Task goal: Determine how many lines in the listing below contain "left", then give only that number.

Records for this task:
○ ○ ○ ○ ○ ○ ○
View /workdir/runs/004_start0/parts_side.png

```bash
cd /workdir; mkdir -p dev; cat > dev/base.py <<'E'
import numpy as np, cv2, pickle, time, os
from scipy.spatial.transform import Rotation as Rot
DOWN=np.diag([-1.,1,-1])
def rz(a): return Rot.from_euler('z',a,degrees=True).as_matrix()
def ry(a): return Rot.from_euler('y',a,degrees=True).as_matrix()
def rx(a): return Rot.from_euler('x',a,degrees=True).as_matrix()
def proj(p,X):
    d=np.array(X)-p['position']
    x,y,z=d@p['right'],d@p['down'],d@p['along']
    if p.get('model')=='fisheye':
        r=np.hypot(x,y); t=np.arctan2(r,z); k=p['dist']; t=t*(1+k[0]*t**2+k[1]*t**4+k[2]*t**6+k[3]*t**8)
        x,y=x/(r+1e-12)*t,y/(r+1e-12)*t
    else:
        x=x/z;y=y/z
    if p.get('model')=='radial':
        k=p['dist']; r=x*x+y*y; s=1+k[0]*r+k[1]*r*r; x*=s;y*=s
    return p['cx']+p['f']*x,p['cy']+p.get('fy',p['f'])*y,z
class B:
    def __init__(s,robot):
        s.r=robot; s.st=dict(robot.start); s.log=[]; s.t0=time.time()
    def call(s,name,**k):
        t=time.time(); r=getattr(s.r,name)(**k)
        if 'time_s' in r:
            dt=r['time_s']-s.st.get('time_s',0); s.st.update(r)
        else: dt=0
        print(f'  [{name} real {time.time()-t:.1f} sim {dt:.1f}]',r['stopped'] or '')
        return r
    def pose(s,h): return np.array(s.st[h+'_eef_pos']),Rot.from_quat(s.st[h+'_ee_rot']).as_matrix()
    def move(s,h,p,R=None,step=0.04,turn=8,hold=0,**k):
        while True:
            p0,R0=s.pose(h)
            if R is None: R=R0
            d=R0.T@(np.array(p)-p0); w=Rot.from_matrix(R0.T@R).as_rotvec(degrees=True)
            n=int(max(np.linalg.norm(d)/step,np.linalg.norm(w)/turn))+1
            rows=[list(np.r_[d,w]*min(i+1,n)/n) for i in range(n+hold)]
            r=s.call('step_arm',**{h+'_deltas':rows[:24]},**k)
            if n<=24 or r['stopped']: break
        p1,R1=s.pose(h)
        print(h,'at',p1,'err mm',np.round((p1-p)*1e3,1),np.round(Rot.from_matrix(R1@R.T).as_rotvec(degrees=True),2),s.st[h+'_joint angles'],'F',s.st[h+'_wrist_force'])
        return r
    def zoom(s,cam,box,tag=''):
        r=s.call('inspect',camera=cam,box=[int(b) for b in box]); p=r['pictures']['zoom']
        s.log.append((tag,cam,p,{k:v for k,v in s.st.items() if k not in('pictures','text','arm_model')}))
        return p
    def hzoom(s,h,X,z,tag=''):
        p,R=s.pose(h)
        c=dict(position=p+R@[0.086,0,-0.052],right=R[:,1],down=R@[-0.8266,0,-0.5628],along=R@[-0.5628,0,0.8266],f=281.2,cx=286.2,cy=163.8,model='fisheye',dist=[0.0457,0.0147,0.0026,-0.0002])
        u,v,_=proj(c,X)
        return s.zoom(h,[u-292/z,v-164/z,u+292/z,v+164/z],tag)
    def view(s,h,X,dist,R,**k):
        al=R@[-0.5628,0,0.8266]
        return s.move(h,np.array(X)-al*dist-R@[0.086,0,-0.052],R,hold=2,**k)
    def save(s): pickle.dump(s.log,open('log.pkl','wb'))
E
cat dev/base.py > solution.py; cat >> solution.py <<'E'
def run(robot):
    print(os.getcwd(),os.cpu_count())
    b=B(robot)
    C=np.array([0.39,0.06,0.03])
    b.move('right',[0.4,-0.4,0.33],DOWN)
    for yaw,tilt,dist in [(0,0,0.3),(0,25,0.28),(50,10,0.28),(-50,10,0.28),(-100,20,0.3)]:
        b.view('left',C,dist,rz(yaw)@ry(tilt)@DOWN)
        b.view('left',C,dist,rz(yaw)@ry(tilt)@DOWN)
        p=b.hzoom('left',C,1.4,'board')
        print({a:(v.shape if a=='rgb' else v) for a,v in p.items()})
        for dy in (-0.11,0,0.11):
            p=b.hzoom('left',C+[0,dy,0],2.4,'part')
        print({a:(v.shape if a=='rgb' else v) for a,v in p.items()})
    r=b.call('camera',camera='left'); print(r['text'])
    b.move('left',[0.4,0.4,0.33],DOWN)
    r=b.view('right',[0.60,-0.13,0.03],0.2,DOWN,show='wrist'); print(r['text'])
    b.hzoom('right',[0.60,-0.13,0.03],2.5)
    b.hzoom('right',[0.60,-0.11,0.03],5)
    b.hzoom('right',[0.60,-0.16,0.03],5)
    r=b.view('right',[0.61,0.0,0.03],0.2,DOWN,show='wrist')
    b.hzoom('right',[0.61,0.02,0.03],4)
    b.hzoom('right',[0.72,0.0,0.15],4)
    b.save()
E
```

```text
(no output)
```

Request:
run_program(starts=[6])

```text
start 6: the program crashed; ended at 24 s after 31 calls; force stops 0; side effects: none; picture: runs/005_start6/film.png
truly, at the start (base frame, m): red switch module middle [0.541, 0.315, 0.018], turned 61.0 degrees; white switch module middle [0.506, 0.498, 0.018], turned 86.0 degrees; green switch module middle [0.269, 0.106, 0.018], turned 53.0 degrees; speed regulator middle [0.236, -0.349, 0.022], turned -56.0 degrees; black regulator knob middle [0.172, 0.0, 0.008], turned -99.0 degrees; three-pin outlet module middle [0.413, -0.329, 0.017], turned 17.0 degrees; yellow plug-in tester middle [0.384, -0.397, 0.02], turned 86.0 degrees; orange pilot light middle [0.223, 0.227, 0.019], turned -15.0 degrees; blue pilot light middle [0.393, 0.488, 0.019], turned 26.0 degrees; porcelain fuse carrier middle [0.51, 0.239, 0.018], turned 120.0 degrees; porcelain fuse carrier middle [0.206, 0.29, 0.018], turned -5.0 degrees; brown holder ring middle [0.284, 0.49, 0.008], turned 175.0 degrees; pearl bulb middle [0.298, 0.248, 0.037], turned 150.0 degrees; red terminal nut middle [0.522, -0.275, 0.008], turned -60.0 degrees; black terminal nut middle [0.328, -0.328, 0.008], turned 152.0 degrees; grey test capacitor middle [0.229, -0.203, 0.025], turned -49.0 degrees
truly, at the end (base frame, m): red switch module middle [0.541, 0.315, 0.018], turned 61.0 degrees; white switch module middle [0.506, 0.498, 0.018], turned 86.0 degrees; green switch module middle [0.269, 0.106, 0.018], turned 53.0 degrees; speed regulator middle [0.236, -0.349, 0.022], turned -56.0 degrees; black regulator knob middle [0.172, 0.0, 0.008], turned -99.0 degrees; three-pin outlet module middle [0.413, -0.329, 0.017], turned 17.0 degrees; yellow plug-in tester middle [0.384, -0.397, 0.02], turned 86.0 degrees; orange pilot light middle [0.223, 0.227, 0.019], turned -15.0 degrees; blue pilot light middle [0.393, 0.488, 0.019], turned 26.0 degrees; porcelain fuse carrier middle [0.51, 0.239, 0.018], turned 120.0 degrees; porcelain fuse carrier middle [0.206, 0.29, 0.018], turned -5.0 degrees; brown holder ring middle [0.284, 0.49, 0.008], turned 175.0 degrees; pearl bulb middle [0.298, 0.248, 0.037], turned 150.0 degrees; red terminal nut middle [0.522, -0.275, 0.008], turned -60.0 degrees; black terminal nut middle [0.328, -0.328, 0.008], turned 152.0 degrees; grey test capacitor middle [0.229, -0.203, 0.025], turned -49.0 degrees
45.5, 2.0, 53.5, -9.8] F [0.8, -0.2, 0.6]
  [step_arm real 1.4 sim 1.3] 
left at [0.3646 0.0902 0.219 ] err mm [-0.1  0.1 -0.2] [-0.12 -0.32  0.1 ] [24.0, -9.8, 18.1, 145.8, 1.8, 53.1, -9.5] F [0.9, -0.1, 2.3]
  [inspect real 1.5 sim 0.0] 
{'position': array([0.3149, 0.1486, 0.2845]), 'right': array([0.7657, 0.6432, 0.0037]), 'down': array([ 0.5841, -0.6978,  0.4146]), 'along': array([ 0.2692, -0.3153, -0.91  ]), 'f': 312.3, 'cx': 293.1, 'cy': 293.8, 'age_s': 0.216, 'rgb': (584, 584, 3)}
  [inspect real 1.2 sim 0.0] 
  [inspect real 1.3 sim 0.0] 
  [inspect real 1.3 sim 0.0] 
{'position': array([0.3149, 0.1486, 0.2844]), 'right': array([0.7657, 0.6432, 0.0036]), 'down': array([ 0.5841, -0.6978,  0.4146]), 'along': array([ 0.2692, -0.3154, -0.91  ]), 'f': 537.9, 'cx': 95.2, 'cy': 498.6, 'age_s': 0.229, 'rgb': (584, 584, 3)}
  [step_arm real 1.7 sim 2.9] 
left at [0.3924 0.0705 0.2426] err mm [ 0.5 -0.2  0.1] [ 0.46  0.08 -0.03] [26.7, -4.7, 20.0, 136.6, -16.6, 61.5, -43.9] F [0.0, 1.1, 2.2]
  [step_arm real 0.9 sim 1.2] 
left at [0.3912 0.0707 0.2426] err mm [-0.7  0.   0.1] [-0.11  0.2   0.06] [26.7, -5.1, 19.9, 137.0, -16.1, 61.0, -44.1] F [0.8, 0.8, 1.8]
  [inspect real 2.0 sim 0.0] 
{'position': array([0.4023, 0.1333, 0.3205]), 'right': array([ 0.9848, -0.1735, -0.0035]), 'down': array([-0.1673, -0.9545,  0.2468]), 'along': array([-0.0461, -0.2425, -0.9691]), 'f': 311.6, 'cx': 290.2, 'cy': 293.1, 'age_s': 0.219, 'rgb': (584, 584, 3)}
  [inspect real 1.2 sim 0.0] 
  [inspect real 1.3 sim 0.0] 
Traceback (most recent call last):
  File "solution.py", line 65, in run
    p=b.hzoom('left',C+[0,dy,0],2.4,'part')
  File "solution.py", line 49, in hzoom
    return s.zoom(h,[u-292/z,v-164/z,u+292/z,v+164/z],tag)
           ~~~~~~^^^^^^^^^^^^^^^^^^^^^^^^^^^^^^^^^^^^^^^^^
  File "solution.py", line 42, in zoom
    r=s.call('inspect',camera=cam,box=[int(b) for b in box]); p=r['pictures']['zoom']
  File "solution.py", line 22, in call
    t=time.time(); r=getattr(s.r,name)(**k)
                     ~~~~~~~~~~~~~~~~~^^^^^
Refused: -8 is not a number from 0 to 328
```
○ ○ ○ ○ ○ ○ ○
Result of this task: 10